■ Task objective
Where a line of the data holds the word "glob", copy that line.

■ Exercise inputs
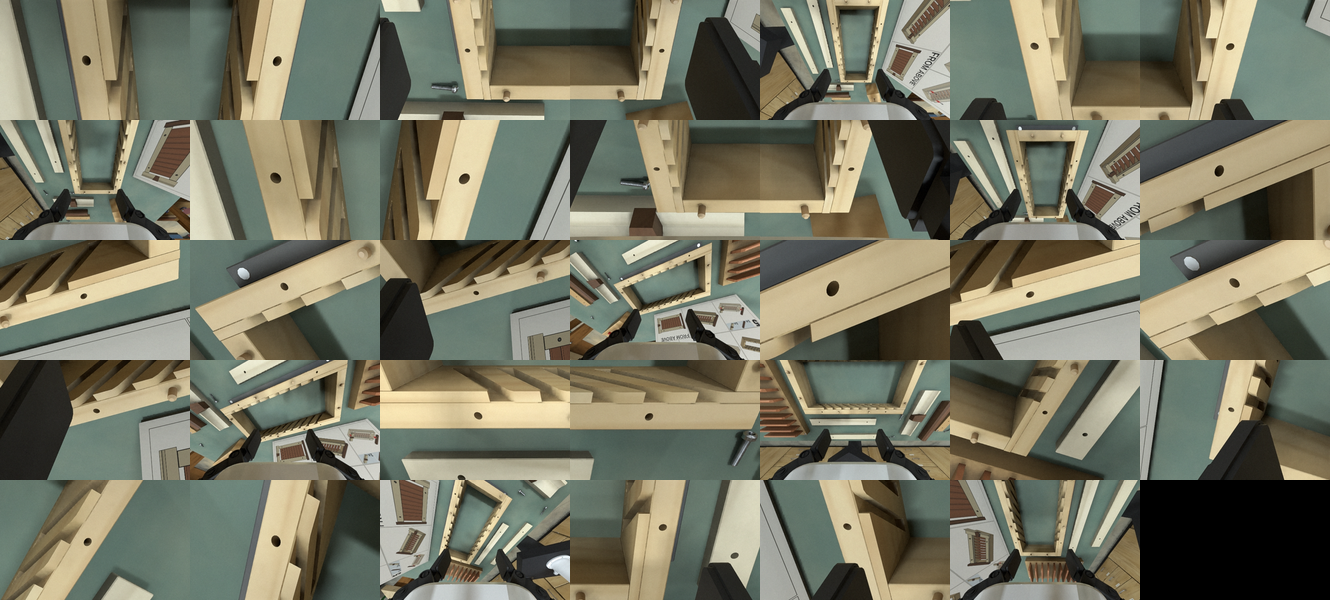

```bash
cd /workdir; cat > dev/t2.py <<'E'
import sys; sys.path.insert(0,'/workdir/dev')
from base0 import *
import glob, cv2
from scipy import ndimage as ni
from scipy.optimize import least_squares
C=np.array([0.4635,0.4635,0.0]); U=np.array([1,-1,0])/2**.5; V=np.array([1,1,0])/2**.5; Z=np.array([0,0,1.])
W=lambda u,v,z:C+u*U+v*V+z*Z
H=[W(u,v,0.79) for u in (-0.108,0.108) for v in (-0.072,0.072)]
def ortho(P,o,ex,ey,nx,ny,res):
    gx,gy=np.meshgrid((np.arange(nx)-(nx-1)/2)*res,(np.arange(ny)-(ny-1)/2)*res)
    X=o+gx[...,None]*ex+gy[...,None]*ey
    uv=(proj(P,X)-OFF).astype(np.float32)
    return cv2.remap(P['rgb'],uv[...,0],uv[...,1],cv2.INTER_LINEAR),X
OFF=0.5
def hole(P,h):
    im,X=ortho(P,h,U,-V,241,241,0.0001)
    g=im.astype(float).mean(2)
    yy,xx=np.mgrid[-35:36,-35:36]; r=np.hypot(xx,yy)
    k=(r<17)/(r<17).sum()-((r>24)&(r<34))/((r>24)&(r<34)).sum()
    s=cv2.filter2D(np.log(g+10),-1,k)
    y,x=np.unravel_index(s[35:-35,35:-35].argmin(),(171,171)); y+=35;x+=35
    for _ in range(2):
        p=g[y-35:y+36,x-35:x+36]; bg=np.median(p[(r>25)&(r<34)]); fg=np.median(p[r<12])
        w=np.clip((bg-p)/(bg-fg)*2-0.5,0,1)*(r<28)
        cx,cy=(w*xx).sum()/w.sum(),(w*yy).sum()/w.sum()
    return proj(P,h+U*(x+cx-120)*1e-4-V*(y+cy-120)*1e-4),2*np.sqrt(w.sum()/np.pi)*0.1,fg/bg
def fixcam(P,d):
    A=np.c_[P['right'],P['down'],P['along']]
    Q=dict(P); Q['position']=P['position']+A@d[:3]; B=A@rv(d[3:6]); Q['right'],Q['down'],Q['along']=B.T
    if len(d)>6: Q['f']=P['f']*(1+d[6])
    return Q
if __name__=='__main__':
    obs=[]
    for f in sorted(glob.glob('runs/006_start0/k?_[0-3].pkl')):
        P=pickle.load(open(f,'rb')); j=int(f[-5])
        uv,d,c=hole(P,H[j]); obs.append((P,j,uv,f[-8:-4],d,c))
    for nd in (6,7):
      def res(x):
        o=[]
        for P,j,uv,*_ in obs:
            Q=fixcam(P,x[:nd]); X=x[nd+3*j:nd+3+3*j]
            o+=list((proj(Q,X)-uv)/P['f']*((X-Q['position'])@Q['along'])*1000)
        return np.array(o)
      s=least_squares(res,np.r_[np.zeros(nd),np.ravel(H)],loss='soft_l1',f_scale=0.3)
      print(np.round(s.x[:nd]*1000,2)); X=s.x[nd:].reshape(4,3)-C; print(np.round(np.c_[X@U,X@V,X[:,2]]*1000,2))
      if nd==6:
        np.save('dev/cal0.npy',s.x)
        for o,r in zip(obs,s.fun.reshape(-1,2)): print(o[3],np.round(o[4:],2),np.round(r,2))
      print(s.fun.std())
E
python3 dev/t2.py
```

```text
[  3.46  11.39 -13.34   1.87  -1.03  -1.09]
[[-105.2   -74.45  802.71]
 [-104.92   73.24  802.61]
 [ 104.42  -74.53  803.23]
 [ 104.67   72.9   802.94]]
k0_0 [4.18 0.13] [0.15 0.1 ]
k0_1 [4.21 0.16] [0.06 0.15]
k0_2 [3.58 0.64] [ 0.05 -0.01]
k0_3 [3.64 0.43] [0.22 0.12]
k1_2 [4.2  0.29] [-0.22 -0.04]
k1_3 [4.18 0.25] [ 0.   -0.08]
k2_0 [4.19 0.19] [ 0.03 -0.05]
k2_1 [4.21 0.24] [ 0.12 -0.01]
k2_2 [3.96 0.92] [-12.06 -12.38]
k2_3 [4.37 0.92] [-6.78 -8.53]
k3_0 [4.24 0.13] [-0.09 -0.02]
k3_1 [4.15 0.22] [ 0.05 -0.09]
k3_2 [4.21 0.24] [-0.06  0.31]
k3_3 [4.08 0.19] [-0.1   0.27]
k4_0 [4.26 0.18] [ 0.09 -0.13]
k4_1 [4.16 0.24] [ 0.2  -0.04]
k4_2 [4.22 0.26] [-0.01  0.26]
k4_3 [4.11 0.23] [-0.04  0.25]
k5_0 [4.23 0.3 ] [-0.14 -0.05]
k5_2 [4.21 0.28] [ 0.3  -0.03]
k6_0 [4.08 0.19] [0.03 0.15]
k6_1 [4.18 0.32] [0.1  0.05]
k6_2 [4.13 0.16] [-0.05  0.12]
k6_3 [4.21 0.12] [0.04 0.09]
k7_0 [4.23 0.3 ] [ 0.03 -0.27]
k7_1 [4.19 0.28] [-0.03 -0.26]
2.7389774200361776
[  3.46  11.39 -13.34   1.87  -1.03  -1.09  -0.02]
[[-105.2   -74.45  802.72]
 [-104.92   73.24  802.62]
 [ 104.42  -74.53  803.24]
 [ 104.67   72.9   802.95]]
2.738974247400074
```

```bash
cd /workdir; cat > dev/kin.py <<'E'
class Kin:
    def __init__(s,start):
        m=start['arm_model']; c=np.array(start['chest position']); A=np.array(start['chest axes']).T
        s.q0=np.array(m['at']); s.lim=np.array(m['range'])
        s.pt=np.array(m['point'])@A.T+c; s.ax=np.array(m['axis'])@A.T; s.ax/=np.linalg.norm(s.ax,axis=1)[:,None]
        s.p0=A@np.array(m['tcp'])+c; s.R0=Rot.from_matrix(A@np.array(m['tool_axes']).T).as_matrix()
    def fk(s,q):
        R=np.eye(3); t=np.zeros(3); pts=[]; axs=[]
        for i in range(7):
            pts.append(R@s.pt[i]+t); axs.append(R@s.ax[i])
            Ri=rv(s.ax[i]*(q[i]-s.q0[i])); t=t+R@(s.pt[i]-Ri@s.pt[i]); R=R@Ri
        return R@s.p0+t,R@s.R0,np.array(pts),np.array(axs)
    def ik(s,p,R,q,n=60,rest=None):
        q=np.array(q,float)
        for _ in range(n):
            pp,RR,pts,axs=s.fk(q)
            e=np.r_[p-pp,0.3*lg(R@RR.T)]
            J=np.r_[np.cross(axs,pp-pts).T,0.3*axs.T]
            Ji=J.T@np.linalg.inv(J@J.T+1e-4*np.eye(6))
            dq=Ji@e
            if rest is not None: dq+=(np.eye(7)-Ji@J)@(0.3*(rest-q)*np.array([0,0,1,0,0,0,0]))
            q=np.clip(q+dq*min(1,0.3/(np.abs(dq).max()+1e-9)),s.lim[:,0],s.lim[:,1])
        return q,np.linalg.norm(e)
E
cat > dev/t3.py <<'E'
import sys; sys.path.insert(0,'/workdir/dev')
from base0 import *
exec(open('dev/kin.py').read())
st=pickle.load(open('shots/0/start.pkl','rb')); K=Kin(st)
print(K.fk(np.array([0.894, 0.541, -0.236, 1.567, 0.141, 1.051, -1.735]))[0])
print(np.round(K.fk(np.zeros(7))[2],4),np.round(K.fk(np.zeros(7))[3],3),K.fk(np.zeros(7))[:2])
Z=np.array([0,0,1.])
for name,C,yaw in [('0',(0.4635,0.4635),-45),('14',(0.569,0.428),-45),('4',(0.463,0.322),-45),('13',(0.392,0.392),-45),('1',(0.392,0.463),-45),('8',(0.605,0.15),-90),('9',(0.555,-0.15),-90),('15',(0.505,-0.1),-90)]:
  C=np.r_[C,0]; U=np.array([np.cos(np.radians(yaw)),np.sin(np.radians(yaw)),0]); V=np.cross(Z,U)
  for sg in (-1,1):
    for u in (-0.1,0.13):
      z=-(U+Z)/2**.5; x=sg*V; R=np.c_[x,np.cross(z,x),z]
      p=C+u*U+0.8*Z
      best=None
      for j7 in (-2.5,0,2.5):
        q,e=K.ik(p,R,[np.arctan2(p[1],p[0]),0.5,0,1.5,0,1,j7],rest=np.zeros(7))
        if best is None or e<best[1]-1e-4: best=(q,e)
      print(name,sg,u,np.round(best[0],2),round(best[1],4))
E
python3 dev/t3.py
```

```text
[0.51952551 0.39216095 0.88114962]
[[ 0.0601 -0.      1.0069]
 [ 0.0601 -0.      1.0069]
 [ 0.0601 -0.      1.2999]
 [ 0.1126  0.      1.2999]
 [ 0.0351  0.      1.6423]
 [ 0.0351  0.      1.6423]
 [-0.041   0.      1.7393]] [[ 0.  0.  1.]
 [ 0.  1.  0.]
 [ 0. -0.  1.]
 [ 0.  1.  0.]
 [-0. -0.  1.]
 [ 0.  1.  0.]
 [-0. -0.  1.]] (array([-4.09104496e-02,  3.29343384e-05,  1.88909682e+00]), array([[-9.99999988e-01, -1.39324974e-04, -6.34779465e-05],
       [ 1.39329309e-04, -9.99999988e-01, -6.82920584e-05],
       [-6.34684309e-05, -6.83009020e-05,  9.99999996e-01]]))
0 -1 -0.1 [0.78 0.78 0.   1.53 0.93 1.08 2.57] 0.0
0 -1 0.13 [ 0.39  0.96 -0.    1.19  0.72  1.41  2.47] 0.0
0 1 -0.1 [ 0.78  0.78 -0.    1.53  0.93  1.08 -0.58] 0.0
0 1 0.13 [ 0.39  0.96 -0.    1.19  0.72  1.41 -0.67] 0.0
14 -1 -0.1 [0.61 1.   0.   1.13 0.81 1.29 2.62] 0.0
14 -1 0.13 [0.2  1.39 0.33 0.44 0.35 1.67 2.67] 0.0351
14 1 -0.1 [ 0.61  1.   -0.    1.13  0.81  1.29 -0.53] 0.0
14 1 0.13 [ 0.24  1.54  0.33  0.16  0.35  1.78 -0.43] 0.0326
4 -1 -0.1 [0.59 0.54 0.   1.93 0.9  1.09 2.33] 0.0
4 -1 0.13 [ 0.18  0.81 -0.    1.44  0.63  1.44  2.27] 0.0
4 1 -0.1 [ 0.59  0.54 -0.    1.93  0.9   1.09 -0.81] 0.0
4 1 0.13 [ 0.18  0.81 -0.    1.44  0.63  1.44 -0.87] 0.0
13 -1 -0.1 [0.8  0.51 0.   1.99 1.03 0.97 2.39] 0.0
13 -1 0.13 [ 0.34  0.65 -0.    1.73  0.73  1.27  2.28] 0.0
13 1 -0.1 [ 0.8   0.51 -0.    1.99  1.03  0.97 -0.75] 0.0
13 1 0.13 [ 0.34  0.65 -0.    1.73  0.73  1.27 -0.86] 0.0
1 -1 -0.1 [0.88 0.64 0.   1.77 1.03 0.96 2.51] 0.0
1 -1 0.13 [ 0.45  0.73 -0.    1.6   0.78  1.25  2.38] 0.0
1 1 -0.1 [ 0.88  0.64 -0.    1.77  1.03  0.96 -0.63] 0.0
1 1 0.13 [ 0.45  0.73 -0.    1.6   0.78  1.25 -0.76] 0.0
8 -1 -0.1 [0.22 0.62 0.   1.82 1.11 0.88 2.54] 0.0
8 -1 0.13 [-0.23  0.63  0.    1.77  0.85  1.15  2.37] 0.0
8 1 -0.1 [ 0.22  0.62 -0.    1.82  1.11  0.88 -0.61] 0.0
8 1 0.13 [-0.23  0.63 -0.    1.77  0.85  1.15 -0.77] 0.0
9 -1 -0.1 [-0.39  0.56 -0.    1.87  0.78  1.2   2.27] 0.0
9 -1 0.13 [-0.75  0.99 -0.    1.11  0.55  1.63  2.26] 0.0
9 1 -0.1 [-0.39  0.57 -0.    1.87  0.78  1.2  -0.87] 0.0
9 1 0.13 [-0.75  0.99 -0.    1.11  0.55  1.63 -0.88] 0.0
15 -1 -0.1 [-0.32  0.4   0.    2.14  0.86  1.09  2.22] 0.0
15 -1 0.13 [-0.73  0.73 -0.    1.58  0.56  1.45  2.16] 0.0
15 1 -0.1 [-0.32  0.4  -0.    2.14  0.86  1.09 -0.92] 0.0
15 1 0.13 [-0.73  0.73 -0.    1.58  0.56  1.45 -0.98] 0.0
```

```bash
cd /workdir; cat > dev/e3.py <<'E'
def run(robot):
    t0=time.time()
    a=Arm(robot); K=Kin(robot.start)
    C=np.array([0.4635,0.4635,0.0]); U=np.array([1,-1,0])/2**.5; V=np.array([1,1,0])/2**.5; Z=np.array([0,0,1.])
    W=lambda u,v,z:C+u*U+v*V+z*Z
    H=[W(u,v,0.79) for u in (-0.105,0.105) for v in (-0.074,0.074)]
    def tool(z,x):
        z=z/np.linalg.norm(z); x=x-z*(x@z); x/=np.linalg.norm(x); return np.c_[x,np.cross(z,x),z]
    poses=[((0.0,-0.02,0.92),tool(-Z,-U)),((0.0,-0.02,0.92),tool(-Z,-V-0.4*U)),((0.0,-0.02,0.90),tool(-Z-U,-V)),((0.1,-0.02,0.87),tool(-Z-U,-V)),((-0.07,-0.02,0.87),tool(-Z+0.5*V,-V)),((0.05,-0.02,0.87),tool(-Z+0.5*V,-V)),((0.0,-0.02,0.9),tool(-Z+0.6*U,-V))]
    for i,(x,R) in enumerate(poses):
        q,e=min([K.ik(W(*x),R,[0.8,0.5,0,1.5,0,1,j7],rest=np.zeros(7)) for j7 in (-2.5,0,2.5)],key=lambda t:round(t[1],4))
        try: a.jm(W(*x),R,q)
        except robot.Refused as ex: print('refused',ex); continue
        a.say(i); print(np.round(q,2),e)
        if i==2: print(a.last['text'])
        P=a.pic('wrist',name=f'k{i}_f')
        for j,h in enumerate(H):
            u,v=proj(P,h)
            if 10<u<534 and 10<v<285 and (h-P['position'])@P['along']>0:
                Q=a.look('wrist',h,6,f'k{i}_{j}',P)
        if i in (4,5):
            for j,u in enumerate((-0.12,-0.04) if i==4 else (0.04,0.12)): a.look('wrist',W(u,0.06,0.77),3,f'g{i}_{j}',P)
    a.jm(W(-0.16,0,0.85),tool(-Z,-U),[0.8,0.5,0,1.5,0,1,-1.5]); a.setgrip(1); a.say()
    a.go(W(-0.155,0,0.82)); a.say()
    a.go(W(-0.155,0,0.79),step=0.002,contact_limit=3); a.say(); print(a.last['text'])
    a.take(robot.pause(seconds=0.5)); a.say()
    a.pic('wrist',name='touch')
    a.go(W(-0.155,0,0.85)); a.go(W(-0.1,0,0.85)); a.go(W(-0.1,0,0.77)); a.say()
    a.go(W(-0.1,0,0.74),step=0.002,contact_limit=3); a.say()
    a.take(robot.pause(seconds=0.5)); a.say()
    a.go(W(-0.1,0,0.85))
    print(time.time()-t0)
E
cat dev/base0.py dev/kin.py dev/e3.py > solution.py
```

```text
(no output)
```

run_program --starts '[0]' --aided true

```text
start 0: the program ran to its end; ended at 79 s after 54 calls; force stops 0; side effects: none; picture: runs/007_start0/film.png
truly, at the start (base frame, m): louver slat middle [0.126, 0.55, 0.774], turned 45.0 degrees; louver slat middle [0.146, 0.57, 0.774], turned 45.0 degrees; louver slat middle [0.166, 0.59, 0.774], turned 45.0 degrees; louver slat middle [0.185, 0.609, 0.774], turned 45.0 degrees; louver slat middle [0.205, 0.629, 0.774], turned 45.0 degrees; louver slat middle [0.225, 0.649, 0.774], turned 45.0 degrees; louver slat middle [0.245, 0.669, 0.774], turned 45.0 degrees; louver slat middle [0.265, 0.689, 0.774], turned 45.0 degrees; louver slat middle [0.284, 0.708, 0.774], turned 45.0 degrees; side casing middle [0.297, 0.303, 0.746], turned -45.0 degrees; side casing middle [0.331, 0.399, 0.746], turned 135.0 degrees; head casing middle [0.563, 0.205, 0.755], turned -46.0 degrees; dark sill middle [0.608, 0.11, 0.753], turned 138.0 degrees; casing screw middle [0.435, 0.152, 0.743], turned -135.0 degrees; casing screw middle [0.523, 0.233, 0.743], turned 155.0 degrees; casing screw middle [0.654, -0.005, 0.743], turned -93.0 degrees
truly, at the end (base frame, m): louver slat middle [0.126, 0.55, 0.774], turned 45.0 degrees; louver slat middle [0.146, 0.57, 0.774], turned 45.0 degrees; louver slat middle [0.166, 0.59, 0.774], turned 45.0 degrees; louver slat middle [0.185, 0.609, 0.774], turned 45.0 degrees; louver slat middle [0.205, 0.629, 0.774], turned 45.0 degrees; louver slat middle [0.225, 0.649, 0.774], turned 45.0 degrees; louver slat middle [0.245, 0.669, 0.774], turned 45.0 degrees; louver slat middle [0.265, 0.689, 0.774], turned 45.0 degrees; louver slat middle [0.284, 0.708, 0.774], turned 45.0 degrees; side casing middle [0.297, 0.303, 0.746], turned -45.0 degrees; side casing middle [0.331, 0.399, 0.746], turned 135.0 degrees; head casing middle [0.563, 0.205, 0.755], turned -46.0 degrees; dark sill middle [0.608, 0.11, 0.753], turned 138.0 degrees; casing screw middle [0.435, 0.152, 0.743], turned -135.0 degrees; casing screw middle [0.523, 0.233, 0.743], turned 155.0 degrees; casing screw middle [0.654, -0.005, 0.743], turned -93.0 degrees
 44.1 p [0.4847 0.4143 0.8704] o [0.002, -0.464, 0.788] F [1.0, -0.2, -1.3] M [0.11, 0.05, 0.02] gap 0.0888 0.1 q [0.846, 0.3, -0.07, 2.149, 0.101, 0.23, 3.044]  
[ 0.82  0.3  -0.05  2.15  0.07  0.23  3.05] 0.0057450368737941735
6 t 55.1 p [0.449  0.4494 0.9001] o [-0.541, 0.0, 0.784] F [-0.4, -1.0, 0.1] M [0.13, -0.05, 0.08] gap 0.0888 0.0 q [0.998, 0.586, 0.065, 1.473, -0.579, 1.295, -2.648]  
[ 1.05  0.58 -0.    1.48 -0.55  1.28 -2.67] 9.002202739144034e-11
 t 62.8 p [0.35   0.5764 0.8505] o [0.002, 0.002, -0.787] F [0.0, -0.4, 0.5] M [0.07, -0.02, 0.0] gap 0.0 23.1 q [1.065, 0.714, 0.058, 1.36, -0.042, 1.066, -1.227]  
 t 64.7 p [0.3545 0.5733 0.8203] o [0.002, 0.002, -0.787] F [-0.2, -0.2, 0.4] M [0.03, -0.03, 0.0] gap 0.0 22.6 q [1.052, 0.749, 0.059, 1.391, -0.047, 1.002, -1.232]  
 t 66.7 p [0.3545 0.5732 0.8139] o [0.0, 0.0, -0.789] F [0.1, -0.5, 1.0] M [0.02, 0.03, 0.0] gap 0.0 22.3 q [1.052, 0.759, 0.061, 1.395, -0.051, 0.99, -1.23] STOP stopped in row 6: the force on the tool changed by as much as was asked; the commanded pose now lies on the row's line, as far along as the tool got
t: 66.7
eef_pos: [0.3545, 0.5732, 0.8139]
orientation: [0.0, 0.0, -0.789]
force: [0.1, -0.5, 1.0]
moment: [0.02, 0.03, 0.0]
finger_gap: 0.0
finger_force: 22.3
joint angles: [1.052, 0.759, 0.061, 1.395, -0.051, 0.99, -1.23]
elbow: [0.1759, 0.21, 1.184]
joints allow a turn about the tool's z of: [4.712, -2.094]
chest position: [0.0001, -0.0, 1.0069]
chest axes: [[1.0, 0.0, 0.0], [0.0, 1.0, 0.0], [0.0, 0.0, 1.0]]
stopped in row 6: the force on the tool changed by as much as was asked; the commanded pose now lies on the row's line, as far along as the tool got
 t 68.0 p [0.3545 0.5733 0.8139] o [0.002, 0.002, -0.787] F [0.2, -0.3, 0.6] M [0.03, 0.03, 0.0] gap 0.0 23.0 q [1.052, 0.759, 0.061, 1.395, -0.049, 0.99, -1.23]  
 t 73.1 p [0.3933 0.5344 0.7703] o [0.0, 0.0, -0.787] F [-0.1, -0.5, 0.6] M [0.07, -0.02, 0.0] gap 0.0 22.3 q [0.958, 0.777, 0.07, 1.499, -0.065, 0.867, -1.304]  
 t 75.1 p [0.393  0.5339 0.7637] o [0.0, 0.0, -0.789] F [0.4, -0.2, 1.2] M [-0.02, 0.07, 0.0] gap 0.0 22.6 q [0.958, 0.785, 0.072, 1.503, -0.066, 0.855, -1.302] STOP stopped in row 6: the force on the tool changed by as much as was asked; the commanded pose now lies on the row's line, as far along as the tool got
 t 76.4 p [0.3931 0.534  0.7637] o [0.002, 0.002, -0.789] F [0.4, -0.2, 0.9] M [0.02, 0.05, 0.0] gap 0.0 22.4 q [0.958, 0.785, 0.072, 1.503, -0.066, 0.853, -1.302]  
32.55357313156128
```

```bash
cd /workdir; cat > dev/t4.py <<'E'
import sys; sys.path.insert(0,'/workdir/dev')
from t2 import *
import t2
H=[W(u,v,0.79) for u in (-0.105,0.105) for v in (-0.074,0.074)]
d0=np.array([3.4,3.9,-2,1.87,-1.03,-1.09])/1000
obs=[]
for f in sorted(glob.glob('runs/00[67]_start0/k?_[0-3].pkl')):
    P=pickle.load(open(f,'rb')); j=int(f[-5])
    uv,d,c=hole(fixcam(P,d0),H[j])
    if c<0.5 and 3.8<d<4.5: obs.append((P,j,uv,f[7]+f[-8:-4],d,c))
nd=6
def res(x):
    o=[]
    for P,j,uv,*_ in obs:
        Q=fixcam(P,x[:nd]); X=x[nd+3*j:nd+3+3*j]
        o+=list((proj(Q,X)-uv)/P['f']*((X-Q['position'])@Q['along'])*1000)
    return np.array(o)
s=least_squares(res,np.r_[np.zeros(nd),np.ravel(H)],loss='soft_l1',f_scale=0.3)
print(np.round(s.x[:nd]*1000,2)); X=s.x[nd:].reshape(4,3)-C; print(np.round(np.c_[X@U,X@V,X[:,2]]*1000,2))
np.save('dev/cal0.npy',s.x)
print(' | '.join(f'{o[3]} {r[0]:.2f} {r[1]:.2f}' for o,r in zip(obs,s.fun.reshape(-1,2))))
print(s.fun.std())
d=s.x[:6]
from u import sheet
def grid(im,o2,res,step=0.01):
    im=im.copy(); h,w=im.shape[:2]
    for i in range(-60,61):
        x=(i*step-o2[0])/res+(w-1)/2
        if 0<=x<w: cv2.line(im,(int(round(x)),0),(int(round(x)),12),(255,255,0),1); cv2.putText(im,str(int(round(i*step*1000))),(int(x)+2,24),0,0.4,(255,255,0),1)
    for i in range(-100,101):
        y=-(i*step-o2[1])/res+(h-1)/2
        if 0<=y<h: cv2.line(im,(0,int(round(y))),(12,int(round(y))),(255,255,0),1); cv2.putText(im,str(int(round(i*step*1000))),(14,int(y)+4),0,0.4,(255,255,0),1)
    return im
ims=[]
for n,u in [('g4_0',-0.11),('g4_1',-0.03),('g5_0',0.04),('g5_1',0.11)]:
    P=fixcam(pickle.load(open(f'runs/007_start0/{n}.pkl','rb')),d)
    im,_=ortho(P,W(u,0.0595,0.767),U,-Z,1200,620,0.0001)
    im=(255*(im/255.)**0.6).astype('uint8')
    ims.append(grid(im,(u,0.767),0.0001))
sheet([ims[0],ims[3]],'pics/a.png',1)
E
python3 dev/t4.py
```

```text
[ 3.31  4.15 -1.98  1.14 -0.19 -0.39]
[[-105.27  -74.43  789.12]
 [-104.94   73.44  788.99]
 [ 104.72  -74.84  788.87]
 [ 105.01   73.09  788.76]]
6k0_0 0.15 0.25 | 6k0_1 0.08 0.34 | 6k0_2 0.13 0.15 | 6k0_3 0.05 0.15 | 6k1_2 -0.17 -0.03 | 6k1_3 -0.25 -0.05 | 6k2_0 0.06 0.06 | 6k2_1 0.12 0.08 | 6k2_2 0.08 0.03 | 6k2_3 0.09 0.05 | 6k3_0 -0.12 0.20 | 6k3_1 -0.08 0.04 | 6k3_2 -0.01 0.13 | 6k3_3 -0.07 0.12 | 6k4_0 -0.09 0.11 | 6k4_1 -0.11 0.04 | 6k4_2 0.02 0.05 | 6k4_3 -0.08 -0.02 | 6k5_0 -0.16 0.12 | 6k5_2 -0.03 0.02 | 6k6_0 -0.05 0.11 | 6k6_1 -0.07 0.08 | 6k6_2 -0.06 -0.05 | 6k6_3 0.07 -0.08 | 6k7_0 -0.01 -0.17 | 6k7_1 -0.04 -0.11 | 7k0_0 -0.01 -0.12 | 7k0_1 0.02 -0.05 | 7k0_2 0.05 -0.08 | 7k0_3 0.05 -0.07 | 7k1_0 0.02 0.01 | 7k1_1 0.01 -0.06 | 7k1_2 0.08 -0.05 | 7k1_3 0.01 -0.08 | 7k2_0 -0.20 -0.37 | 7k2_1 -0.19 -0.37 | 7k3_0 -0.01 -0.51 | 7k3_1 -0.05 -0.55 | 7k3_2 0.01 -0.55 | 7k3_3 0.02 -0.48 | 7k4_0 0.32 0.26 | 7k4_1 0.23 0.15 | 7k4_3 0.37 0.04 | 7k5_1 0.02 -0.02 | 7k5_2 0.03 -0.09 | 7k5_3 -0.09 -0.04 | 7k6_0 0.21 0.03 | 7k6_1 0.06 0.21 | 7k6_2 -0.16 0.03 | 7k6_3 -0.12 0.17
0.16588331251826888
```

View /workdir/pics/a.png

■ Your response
import glob, cv2
    for f in sorted(glob.glob('runs/006_start0/k?_[0-3].pkl')):
for f in sorted(glob.glob('runs/00[67]_start0/k?_[0-3].pkl')):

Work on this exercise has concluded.